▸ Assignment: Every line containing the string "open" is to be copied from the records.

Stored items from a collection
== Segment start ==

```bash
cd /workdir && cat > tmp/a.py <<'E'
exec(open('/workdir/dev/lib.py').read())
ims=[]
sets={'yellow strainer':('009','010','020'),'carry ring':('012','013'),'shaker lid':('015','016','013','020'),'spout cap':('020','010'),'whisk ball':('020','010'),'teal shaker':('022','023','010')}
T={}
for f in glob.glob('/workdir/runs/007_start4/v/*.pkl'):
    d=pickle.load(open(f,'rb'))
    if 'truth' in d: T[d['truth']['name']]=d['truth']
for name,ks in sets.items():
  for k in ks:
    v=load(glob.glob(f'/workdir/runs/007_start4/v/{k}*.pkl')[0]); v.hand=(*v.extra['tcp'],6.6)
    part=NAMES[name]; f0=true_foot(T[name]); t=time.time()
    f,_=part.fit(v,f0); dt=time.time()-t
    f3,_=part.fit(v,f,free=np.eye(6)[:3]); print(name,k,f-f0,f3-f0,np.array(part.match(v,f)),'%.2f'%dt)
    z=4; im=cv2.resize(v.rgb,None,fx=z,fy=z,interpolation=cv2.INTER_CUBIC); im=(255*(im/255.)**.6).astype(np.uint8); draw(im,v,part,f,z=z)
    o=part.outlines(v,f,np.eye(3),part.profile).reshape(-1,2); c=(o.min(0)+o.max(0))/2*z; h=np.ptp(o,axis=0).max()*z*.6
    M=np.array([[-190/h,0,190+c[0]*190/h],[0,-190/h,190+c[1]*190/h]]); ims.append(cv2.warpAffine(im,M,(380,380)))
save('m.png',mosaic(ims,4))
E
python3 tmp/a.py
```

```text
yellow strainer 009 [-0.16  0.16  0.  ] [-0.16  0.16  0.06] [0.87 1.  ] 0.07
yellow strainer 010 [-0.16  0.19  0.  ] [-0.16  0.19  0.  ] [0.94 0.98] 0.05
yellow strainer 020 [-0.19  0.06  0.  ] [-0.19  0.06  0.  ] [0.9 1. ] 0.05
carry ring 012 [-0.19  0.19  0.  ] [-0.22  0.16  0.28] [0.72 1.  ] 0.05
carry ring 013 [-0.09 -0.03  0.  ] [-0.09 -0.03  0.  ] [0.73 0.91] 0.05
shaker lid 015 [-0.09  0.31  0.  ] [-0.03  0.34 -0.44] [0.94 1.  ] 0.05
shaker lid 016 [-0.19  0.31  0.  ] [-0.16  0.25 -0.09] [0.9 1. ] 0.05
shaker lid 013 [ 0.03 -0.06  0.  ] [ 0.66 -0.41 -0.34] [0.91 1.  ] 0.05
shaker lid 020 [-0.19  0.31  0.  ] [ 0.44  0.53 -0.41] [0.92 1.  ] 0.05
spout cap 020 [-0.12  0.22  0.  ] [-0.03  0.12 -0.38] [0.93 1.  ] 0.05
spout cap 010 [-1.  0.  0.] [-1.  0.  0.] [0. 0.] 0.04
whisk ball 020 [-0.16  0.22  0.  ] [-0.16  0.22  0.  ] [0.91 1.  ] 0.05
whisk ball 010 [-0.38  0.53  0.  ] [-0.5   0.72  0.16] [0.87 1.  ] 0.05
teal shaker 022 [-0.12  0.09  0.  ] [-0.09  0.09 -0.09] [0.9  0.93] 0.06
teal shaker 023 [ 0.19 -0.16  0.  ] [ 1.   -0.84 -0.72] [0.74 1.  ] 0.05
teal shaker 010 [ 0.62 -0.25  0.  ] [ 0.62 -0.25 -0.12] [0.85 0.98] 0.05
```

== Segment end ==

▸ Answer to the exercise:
exec(open('/workdir/dev/lib.py').read())
    d=pickle.load(open(f,'rb'))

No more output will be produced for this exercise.